- German film program page for Alraune
- Directed by: Richard Oswald
- Screenplay by: Charlie K. Roellinghoff; Robert Weisbach;
- Based on: Alraune by Hanns Heinz Ewers
- Produced by: Richard Oswald
- Starring: Brigitte Helm; Albert Bassermann; Harald Paulsen;
- Cinematography: Günther Krampf
- Music by: Bronislau Kaper
- Production company: Richard Oswald-Produktion GmbH
- Release date: 2 December 1930 (Germany);
- Running time: 103 minutes
- Country: Germany

= Alraune (1930 film) =

1930 film directed by Richard Oswald

Alraune is a German science fiction horror film directed by Richard Oswald. Like the 1928 version, this movie again features Brigitte Helm in the role of Alraune.

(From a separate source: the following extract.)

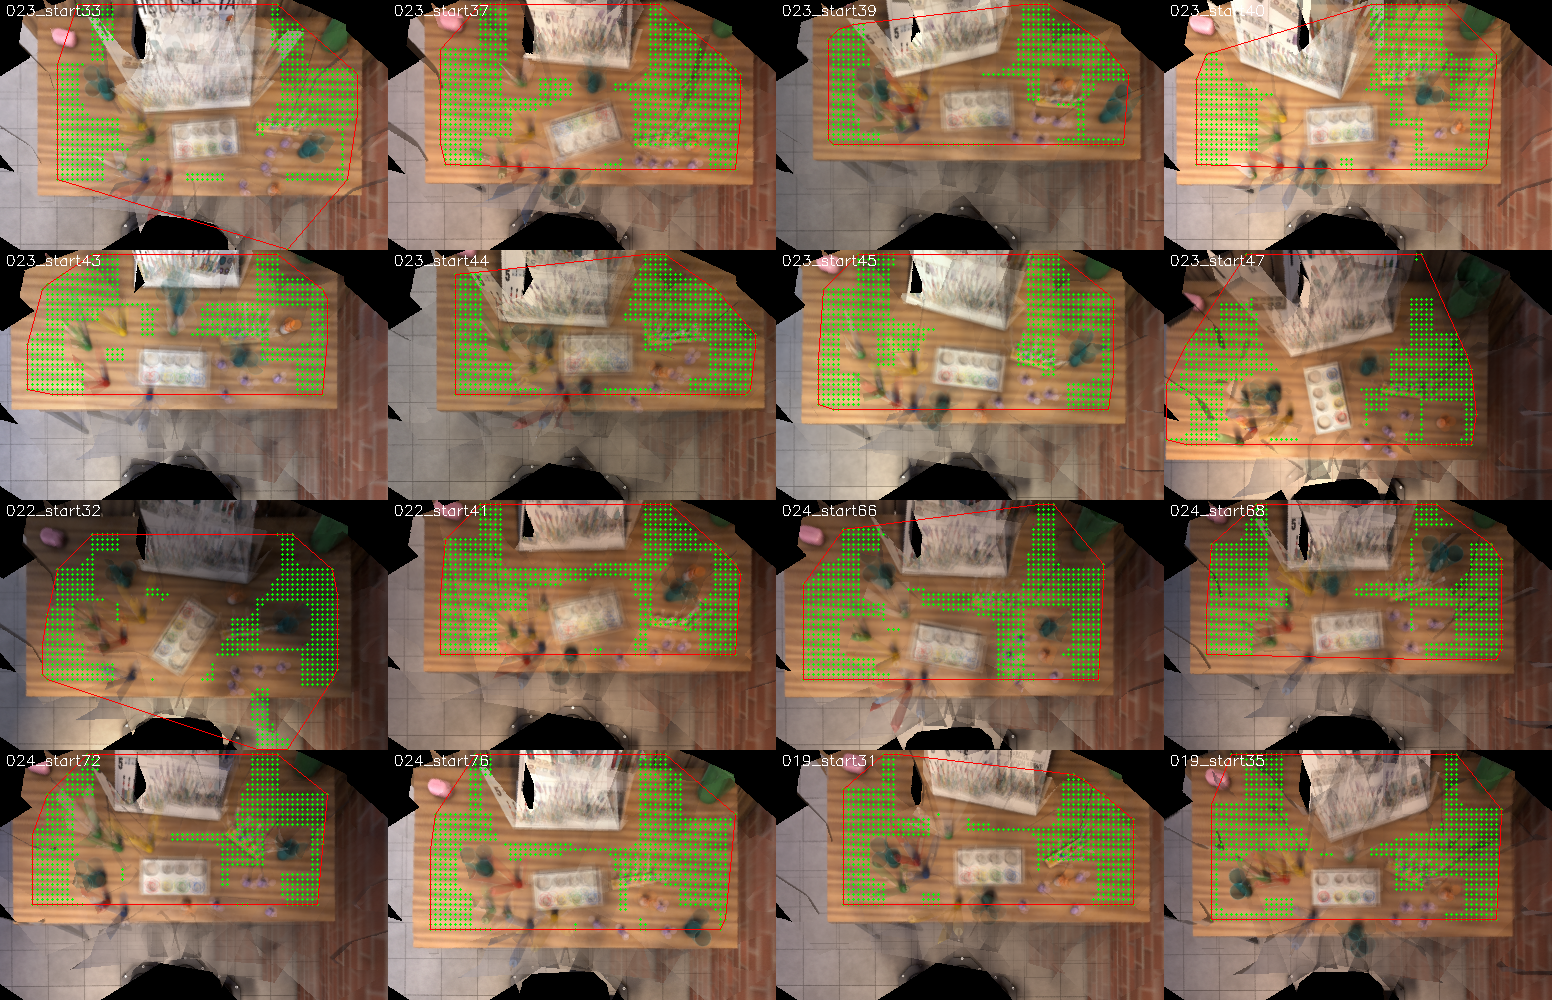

This version aimed for greater realism but is still based upon the original German myth. It was shot at the Babelsberg Studios in Potsdam. The film's sets were designed by the art directors Otto Erdmann, Franz Schroedter and Hans Sohnle.

==Plot==
A scientist, Professor Jakob ten Brinken, interested in the laws of heredity, impregnates a prostitute in a laboratory with the semen of a hanged murderer. The prostitute conceives a female child who has no concept of love, whom the professor adopts. The girl, Alraune, suffers from obsessive sexuality and perverse relationships throughout her life. She learns of her unnatural origins and avenges herself against the professor.

==Release==
Alraune was first shown in Germany at the Gloria-Palast theatre on 2 December 1930.

==Critical reception==
From contemporary reviews,
The New York Times described the film in 1934 as a "highly interesting production… Brigitte Helm, the versatile German actress, is the centre of the story… Her work is up to the high standard she has established in several foreign language pictures that have reached New York. Albert Bassermann, one of Germany's best veteran actors, is excellent as the scientist whose efforts to emulate the wonder-workers of the ancient days bring so much trouble upon nearly all involved in the affair, regardless of their innocence or guilt. The support is first class… Although this picture was made almost four years ago, the sound reproduction and photography are clear. The direction is competent." "Magnus." of Variety dismissed the film as being "very low level and involves ghastly ideas by Hanns Heinz Ewers, the picture is bad and silly." Magnus felt that actors Agnes Straub and Albert Bassermann were "not well handled in this instance" and that director Oswald "is so inferior in his direction that good actors are wasted."